First-ever public alligator hunt held at Loxahatchee National Wildlife Refuge

First-ever public alligator hunt held at Loxahatchee National Wildlife Refuge

On Friday, a first ever public alligator hunt was held at the Loxahatchee National Wildlife Refuge in southwestern Palm Beach County.

Several hunting parties that arrived at the 143,000-acre tract of forest and marsh were greeted by a dozen protesters from the Animal Rights Foundation of Florida. These people held up signs reading, "Ban Gator Hunt", "No Hunting in a Refuge" and "Stop Killing Our Wildlife".

To ensure that the event is carried out peacefully, the officials from U. S. Fish & Wildlife Service, Florida Fish & Wildlife Conservation Commission, Broward and Palm Beach Sheriff's department along with the Sunrise police were present there. The police ensured that the hunters and protesters remain apart.

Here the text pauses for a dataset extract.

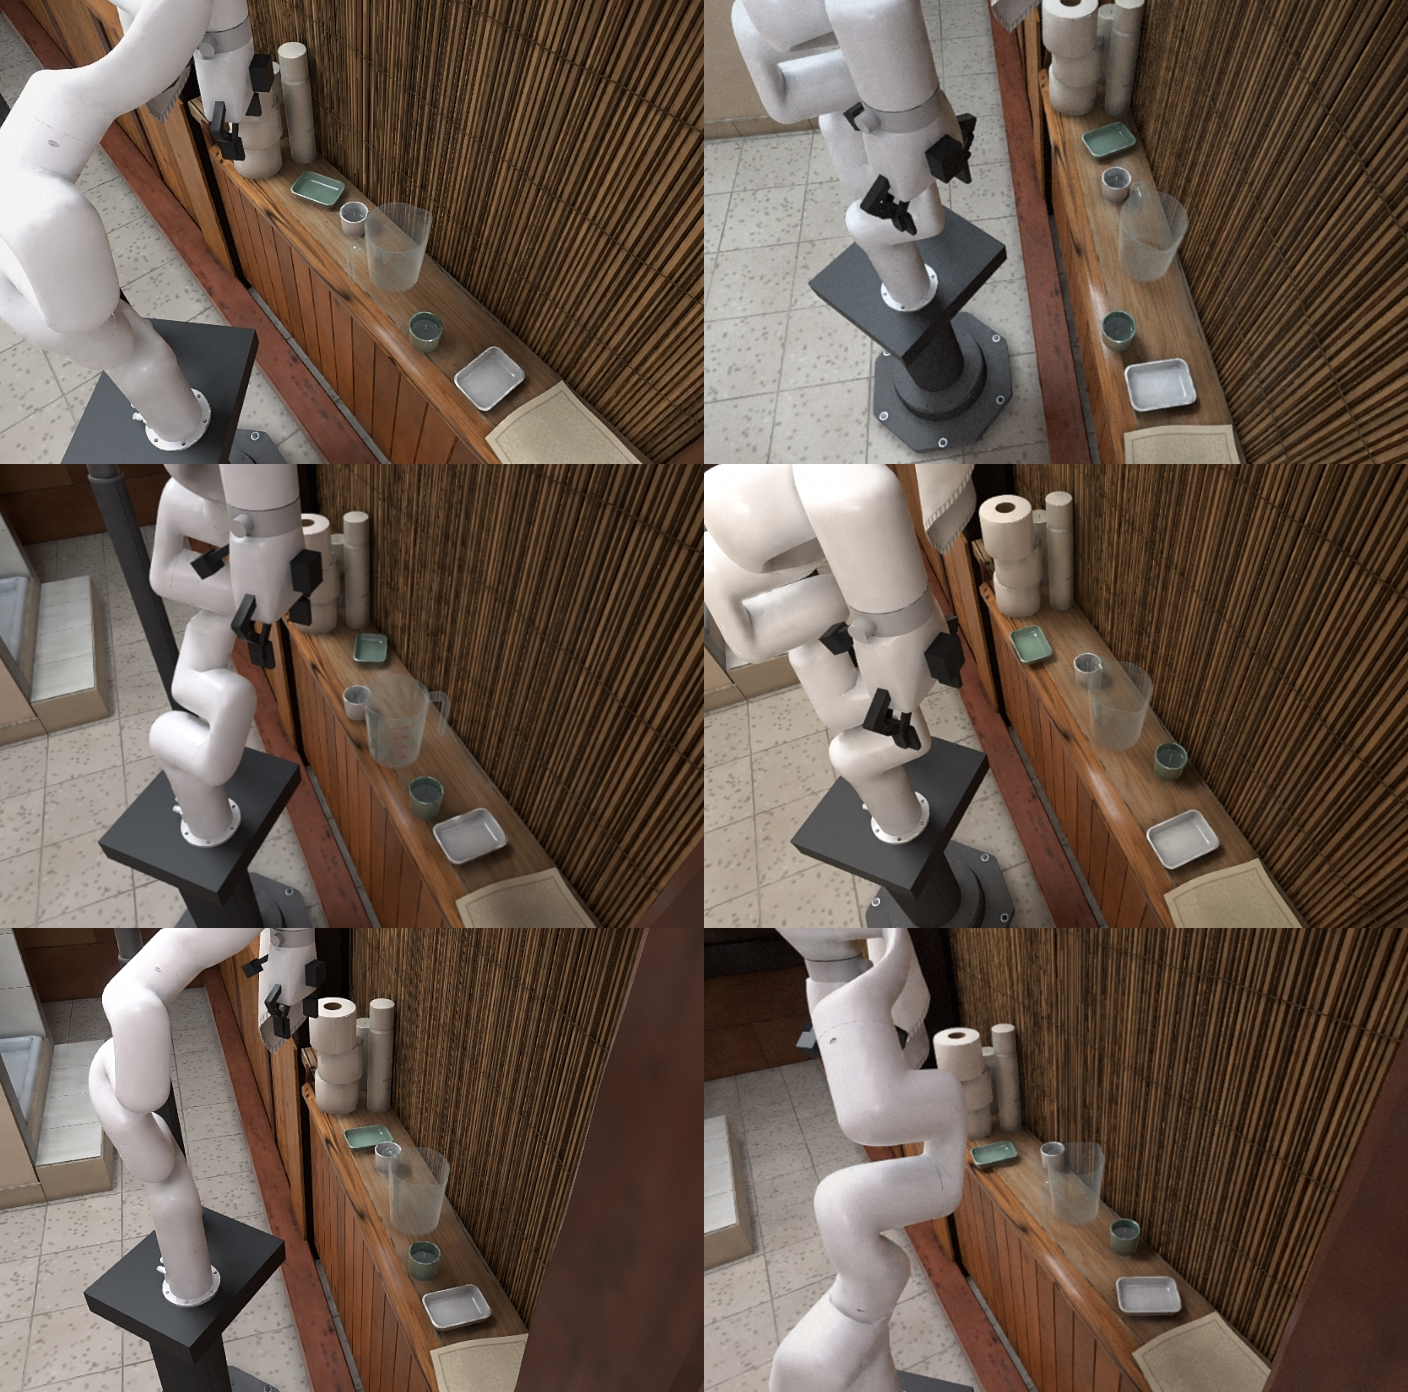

For the first of its kind public alligator hunt, a total of 11 hunters won a lottery among 1,200 who applied for permits to hunt two gators. The tools used by these hunters for hunting will involve harpoon, rod-and-reel, snares, gigs and crossbows. The rule of the hunt involves that the hunters must kill gators as soon as they catch them using a bang stick, or explosive charge fired a point-blank range.

Lyle Sisson, a West Palm Beach taxidermist and experienced alligator hunter says that he is here to set a state record. About this first ever public alligator hunt he said, "They've never been hunted before. There's a state record in here somewhere. I want one that I look at him and say, 'Oh my God.' It's an adrenaline rush for sure". Sisson and his wife Andrea are hunting with friends Andy and Cathy Gonzalez, also of West Palm Beach they will be using rod-and-reel and a harpoon.

Florida has released 6,000 permits this year which means that about twelve-thousand gators can be hunted over the next couple of months. Explaining the issue of these permits, Florida's Fish and Wildlife commission stated that these hunts actually help the state in the management of alligators in Florida.